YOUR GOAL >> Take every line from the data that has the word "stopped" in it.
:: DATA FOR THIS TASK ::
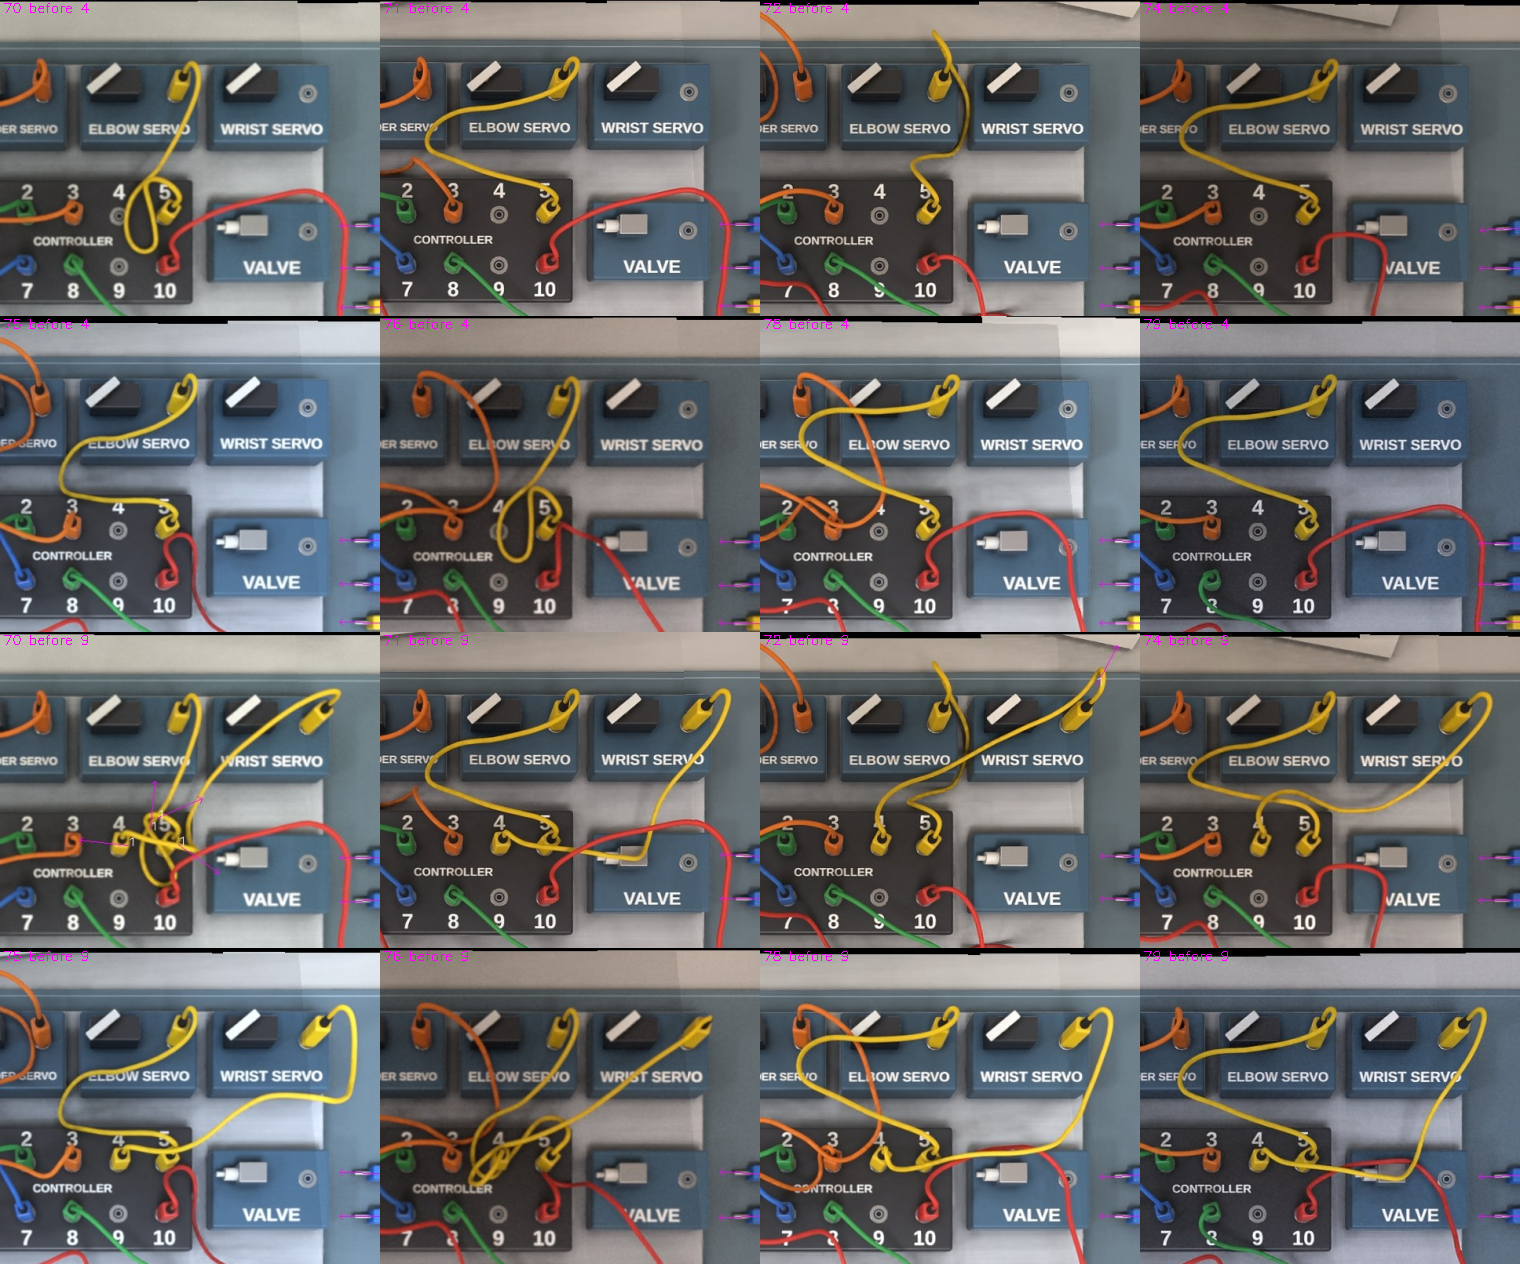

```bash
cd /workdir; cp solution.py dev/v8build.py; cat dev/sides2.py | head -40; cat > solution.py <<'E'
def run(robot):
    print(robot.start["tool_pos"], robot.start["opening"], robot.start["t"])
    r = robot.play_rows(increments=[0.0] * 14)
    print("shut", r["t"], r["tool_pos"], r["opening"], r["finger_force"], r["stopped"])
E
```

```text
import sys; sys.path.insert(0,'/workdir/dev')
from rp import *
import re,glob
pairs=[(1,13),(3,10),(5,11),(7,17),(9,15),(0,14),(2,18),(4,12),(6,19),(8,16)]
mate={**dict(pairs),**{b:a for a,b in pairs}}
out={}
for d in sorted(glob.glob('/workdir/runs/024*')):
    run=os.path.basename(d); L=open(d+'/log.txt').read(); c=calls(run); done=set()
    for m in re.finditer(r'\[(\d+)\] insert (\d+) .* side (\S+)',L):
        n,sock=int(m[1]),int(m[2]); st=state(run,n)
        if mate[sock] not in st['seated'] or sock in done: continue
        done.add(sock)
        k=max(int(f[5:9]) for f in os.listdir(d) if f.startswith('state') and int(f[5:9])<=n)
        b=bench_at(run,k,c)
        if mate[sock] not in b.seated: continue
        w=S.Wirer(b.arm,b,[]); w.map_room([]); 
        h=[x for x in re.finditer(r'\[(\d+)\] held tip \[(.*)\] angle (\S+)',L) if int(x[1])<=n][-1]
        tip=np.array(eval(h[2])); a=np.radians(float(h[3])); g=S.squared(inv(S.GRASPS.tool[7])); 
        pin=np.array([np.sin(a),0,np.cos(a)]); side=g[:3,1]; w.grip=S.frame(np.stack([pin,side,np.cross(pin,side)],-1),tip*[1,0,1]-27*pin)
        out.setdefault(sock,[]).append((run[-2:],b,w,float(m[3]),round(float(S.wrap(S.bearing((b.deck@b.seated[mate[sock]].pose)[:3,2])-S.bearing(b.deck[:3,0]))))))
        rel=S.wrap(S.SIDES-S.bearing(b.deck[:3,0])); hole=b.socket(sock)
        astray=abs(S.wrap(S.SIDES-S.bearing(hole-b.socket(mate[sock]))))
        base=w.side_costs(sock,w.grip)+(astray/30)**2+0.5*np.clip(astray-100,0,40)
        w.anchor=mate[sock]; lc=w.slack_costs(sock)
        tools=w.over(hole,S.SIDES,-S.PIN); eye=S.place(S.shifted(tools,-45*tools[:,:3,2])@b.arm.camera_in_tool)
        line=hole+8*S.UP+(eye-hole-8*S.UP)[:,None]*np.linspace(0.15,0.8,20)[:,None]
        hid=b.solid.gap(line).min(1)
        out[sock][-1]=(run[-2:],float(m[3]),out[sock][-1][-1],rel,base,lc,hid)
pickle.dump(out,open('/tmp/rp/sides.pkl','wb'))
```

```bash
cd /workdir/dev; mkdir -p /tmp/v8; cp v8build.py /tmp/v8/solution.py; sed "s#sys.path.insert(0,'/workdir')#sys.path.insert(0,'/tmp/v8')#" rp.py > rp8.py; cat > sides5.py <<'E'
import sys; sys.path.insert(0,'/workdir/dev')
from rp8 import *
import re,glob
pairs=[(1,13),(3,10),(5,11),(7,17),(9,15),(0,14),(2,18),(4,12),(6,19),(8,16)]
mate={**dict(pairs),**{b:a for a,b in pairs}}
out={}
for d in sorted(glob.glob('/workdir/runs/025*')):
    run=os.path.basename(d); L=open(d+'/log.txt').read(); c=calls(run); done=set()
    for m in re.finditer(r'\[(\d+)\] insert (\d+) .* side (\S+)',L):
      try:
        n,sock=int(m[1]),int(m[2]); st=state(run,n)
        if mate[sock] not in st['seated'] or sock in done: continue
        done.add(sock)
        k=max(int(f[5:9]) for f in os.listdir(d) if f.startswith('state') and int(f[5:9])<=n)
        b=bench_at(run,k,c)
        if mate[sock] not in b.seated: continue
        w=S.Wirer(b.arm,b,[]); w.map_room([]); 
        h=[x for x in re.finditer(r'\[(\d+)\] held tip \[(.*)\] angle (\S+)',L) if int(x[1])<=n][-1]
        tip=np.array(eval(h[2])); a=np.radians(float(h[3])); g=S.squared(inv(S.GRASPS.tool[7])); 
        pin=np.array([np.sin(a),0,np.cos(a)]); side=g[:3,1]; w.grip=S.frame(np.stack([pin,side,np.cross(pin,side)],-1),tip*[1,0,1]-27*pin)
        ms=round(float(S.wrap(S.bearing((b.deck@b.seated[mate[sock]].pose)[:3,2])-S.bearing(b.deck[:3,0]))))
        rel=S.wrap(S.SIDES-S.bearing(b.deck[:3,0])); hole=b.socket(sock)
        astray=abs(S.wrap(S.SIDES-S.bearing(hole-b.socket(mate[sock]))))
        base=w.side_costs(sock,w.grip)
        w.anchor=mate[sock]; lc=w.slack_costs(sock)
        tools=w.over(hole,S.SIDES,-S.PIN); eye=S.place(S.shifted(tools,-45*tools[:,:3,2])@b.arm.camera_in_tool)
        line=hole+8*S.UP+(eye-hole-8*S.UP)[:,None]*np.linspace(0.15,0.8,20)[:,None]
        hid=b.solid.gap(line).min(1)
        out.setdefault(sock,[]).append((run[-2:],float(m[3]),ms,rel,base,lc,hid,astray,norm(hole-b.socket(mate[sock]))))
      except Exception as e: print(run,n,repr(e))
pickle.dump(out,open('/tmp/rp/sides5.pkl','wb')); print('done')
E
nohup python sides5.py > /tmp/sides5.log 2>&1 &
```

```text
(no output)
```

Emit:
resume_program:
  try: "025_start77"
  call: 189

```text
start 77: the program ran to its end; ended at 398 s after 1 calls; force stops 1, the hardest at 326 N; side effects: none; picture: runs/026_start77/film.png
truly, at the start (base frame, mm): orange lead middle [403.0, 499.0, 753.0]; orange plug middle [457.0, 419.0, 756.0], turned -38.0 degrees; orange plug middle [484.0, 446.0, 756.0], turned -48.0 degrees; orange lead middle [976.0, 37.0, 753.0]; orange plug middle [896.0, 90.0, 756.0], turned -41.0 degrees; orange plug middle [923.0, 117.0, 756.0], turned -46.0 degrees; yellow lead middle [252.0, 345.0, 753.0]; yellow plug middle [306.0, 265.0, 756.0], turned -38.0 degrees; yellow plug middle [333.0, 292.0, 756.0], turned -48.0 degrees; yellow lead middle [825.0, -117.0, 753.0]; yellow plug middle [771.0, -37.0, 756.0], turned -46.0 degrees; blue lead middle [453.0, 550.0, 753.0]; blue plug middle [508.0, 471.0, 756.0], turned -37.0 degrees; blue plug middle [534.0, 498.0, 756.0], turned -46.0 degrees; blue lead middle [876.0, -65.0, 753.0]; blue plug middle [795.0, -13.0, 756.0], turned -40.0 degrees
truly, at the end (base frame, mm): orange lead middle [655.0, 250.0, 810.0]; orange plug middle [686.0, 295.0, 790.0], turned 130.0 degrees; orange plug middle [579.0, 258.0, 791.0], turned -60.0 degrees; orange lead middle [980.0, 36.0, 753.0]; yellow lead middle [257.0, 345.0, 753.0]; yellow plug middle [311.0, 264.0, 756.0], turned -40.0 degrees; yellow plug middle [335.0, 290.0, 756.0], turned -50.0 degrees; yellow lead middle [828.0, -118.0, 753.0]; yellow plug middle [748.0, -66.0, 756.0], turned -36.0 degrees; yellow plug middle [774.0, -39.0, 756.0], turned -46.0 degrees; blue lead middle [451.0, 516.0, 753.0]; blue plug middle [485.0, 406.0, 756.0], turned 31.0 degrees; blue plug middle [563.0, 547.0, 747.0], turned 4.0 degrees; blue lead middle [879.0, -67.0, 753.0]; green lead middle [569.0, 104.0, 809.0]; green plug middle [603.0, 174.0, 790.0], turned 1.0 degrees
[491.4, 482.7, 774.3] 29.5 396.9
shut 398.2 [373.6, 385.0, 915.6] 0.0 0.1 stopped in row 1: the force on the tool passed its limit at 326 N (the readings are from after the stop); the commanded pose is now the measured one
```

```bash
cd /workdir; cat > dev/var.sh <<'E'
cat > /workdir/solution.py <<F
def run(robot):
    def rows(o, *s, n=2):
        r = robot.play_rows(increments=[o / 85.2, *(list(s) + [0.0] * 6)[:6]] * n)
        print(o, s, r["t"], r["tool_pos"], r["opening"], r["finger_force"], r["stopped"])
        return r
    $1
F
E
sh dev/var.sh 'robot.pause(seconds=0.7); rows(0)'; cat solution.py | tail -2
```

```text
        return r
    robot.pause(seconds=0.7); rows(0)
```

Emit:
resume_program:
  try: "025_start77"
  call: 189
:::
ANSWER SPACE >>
    print("shut", r["t"], r["tool_pos"], r["opening"], r["finger_force"], r["stopped"])
shut 398.2 [373.6, 385.0, 915.6] 0.0 0.1 stopped in row 1: the force on the tool passed its limit at 326 N (the readings are from after the stop); the commanded pose is now the measured one
        print(o, s, r["t"], r["tool_pos"], r["opening"], r["finger_force"], r["stopped"])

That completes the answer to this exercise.